Quali sono le problematiche più frequenti?
Questi pazienti sviluppano spesso delle condizioni legate all’alterazione dell’equilibrio del sistema emostatico. All’interno del corpo, ci sono due sistemi che sono in equilibrio instabile l’uno rispetto all’altro e ci proteggono da insulti di vario genere. Uno è il sistema immunitario, che ci difende dagli agenti patogeni. L’altro è il sistema coagulativo, che provvede a riparare qualsiasi lesione si manifesti nel circolo per evitare la perdita di sangue.
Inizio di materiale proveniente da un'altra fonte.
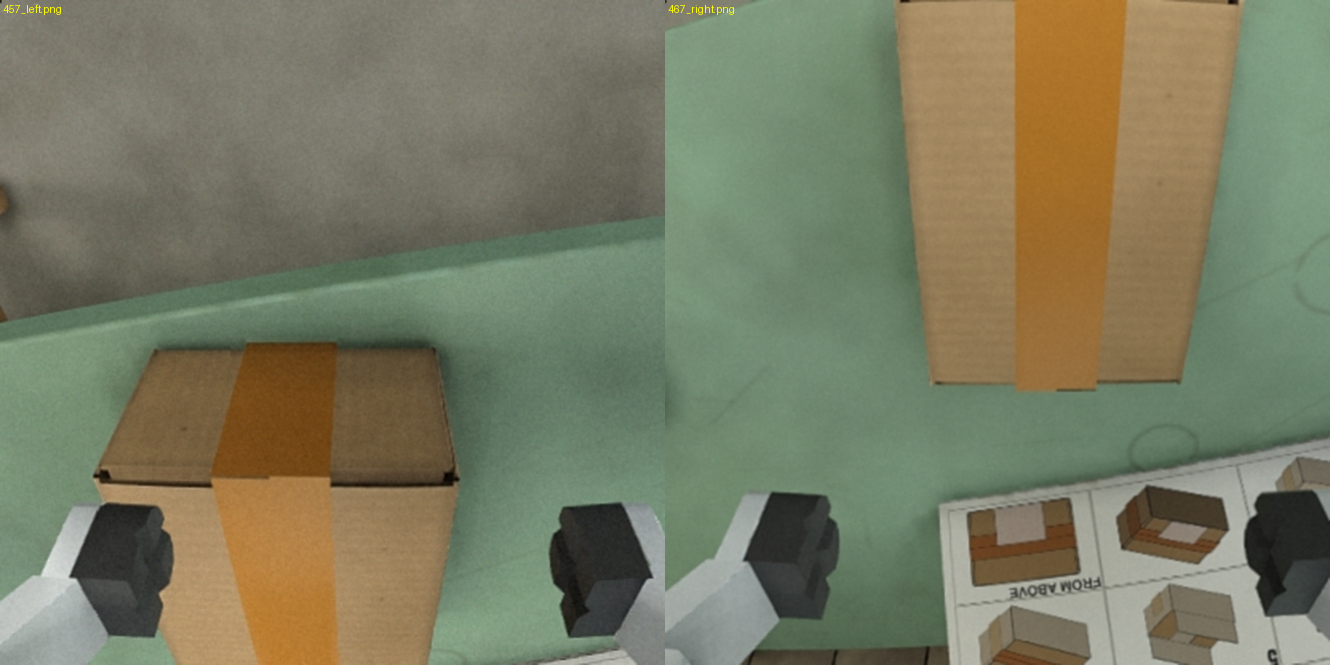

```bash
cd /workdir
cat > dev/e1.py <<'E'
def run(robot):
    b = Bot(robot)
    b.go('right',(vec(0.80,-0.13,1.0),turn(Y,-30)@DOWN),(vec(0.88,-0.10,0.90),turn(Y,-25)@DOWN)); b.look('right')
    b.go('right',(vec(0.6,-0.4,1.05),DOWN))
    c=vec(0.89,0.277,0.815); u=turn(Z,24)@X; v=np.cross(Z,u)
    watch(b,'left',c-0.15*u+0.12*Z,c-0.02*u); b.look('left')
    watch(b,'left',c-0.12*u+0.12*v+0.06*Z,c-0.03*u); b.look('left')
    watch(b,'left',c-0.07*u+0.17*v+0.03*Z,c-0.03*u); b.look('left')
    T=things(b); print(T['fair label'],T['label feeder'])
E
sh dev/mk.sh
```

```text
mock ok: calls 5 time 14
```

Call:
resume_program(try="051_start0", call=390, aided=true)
Questi sistemi sono rapidamente attivabili perché mantenuti in costante equilibrio instabile tra fase attiva e disattiva. Tale equilibrio instabile consente di evitare ogni inerzia nella risposta necessaria al momento e costituisce la garanzia di massima efficacia a fronte di un immediato pericolo. Essendo due sistemi instabili e strettamente connessi, la loro funzione è regolata di volta in volta dalla superficie dei vasi in cui scorre il sangue, ricoperta da un tessuto specifico denominato endotelio. Sebbene i sistemi meccanici di supporto alla circolazione siano strumenti altamente evoluti e sofisticati, essi non sono composti da materiali biologici. Il sangue, venendo a contatto con la loro superficie riceve stimoli inappropriati, che col tempo alterano e danneggiano la stessa struttura complessa del sangue. All’inizio il problema si può controllare con una relativa efficacia mediante il trattamento profilattico anti trombotico, ma poiché il sistema della coagulazione è in stretta simbiosi con quello immunitario, col tempo tale condizione può causare la comparsa di trombosi, di emorragie e di quadri infettivi.
I DATI
La stima epidemiologica,
basata su quanto osservato nei 15 anni precedenti, indica che nell’arco dei prossimi 10-12 anni vi sarà un incremento dei soggetti non più sensibili alle cure per scompenso cardiaco del 30%. Il dato è impressionante soprattutto se si pensa che ancora oggi la migliore terapia disponibile è il trapianto.
L’ENDOTELIO
Sino a pochi anni fa si riteneva che le cellule che ricoprono le pareti dei vasi non avessero funzioni particolari se non di mantenere uniforme la superficie di scorrimento del sangue. Oggi sappiamo che la loro estensione supera il miglio quadrato e che queste cellule sono un organo sensibilissimo la cui funzione è molto più complessa. L’endotelio genera dei segnali che attivano e disattivano la risposta immunitaria e della coagulazione mantenendo entrambi i sistemi in un equilibrio instabile in modo che siano reattivi solo e quando necessario. È una funzione delicatissima: se il sistema della coagulazione si attivasse improvvisamente il sangue diventerebbe gel e moriremmo all’istante.